Cher bien-aimé, je cherche mon bonjour le moins engrimacé, le moins douloureux et le moins enragé pour te l’envoyer avant que mon mal ne m’absorbe tout à fait. Cette nuit a été encore pire que l’autre qui semblait, cependant, ne pouvoir pas être dépassée. Le laudanum m’a apporté [ligne illisible] tortures, au contraire et je ne sais plus à quel diable me vouer dans ce moment-ci même. Impossibilité de rester au lit, impossibilité de me tenir debout et impossibilité de m’asseoir.
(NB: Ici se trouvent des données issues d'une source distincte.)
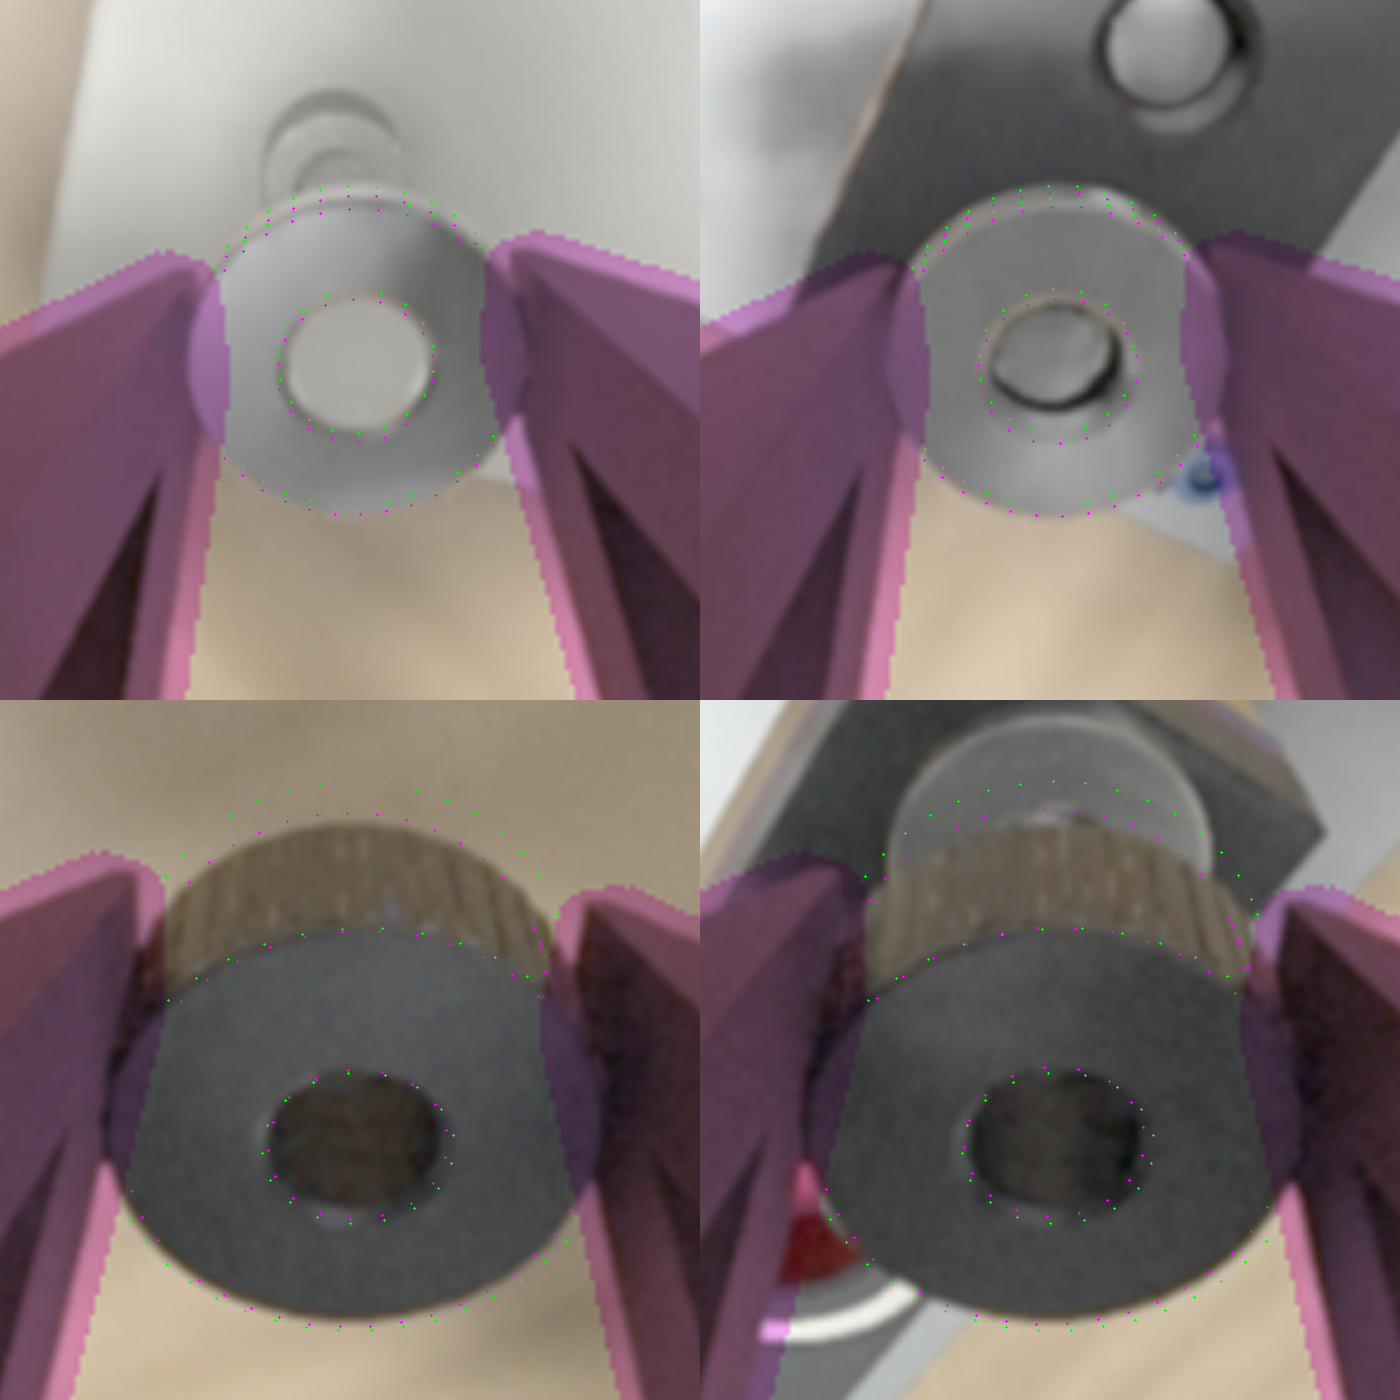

Telle est ma situation dans le monde à l’heure qu’il est. Je t’assure, quoi quea tu en penses, j’en aimerais mieux une autre. Cela ne m’empêche pas, heureusement, de ne penser qu’à toi et de t’aimer et de t’admirer et de t’adorer avec connaissance de cause. Je pense, même, à écrire à Mme Simbozel pour l’inviter à dîner ce soir afin de lui commander tes chemises en la priant de se hâter car il paraît que tu en manques littéralement et littérairement. Il est vrai que tu es vêtu si somptueusement de gloire que tu veux dédaigner cet appareil d’une beauté qu’on vient d’arracher au sommeil [1]. J’y consens, cela ne me choque pas, au contraire, pourvu que tu ne t’enrhumes pas.
[Adresse]
Monsieur Victor Hugo
BnF, Mss, NAF, 16400, f. 94
Transcription de Chantal Brière
[Souchon, Massin]
a) « quoique ».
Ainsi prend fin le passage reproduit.